The Cubs were ahead, two games to one, when the teams arrived in Chicago. Billy Goat Sianis bought two box seats for $7.20. Bill Sianis and his goat had become local celebrities and were welcomed into the park. Billy paraded his billy around the infield in a pregame drizzle, Murphy adorned with a placard that said WE GOT DETROIT’S GOAT.

Ushers tried to convince Bill Sianis that he’d had his fun, and gotten shots of Murphy into the next day’s newspapers, but now it was time for man and goat to go. Billy Goat produced the two box seat tickets. By the fourth inning, a couple of cops had joined the ushers to tell Billy that fans had complained about the smell of Murphy’s sopping fur. I’m not sure Cubs fans should talk.

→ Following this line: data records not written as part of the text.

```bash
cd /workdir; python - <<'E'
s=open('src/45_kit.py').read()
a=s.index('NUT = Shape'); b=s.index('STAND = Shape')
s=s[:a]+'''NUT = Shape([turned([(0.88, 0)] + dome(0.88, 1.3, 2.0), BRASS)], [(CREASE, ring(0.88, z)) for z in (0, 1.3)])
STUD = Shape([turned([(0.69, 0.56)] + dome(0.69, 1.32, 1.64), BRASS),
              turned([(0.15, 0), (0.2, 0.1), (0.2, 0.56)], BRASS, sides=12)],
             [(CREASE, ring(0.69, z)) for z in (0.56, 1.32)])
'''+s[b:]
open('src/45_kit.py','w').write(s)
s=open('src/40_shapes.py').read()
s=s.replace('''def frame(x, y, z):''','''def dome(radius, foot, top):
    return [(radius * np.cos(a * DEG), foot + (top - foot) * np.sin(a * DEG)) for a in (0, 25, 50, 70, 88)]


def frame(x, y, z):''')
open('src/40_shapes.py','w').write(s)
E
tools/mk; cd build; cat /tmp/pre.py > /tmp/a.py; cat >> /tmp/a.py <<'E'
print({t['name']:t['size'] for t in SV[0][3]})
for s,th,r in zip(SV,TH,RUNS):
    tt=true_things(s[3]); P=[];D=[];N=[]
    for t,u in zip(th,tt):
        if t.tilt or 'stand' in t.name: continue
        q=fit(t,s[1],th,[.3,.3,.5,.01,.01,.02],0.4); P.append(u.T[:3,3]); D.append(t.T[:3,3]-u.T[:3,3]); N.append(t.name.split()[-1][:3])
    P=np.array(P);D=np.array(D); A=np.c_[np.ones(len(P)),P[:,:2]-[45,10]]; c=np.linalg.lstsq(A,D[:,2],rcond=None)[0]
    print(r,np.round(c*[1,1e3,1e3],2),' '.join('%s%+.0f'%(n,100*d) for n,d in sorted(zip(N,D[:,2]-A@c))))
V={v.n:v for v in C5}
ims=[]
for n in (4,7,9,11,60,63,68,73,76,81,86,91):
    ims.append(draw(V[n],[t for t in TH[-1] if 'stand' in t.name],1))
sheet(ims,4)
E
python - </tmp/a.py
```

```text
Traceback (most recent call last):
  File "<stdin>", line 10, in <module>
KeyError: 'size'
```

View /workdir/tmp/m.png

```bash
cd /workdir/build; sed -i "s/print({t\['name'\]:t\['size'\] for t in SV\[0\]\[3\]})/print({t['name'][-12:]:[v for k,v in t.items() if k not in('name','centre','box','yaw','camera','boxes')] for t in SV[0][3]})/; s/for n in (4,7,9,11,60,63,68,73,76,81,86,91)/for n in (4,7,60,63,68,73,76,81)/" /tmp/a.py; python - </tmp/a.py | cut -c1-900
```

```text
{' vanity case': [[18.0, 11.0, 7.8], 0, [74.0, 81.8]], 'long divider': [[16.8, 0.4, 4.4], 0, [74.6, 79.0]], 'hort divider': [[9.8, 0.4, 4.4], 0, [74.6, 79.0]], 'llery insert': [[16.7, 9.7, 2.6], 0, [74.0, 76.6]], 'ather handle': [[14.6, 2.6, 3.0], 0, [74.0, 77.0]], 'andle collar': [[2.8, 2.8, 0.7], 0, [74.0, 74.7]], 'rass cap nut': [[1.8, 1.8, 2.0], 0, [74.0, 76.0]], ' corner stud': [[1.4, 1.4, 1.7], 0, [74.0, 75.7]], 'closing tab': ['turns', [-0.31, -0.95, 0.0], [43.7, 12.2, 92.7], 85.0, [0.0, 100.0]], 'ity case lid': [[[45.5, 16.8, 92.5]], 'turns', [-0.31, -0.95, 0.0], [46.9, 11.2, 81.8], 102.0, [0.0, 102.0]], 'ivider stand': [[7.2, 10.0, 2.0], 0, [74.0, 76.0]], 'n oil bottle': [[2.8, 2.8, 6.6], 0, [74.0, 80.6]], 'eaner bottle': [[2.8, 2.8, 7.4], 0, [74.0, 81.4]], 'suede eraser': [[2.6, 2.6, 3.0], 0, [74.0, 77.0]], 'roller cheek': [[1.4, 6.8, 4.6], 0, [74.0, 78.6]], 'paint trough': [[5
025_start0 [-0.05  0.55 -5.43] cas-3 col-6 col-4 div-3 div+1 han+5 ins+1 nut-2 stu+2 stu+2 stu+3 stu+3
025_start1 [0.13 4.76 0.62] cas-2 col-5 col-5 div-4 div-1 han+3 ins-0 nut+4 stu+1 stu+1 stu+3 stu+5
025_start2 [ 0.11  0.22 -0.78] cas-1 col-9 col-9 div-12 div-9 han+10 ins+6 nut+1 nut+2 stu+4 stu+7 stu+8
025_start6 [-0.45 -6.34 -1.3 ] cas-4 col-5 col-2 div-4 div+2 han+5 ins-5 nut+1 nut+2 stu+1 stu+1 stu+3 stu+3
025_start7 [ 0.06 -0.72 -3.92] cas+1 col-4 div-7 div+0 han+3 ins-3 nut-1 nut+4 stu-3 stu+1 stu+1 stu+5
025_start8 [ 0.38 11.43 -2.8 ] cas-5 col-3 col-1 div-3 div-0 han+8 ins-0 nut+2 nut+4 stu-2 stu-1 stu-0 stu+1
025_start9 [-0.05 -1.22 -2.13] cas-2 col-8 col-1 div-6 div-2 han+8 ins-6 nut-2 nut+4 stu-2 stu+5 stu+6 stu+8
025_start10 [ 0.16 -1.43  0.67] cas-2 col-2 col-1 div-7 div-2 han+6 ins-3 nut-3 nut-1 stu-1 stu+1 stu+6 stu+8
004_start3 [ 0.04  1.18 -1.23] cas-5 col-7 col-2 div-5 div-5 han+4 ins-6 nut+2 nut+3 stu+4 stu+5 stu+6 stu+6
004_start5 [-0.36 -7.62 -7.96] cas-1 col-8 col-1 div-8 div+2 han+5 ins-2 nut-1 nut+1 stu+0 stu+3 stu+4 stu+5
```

William Sianis was offended. The Cubs had welcomed Billy and his billy goat as free pregame entertainment. But the Cubs didn’t consider them fit company to stay for the game? All the beers he had poured for the ushers and cops who had come to the Billy Goat Tavern, where Billy would never give them a bill. “Hey, no, on the house.” All the times Billy had brought Murphy to kids’ birthday parties and Police Athletic League picnics. Then they get hauled out of Wrigley Field like shoplifters?

Wouldn’t that make you almost want to lay down a curse on the club you loved?

Some people on the scene insist that as Billy and Murphy were hustled out of the park, Bill Sianis huffed something like, “There will never be another World Series at Wrigley Field.” Charlie Grimm said that he and the players heard nothing. Some members of the Sianis family have claimed Bill sent a telegram to Phil Wrigley: “You are going to lose this World Series and never play in any other World Series because you insulted my goat.”

Whatever Billy Goat Sianis said or didn’t, the Cubs lost the World Series to Detroit, four games to three. Billy Goat told reporters in subsequent years that he sent Phil Wrigley another telegram: “Who stinks now?” The Cubs would not play in a World Series again for seventy-one years. And any time the team seemed on a course to the World Series, or even a few outs away, incredible and unforeseen events—black cats, or the hand of a fan—seemed to strike like bolts of lightning from a blue sky.

Curses are ridiculous fictions that prey upon the faithful and the feebleminded. Which made us Cub fans vulnerable.

•   •   •

My father took me to the Billy Goat when I was growing up and spent weekends with him in his room at the St. Clair Hotel, just east of Michigan Avenue. The St. Clair was one of the old show business hotels near the Rush Street nightclub district, where itinerant comics, including my father, chorus dancers, jazzmen, working girls, and retired mob gunsels lived in single rooms furnished with a sofa bed (where I slept, while my father dozed in an armchair), a single-burner hot plate, and a knee-high refrigerator that could just about hold a carton of orange juice, from which my father and I would swig directly, so as not to have to rinse cups in the bathroom sink.

By that time, Bill Sianis had moved the Billy Goat to its current location, a small, snug space just below Michigan Avenue, just a few thoughtful steps from all four of the city’s major daily newspapers. My father would point out reporters to me, drinking, smoking, laughing, coughing, boasting, and wheezing over their beers, as if we were watching deer feed at a salt lick. Billy Goat Sianis often held court in a corner while his nephew, Sam, worked the bar, and other Sianises and friends of the Sianises from their villages in Greece would peel thin hamburger patties from stacks of waxed paper and slap them into the hot sputter of the old steel griddle.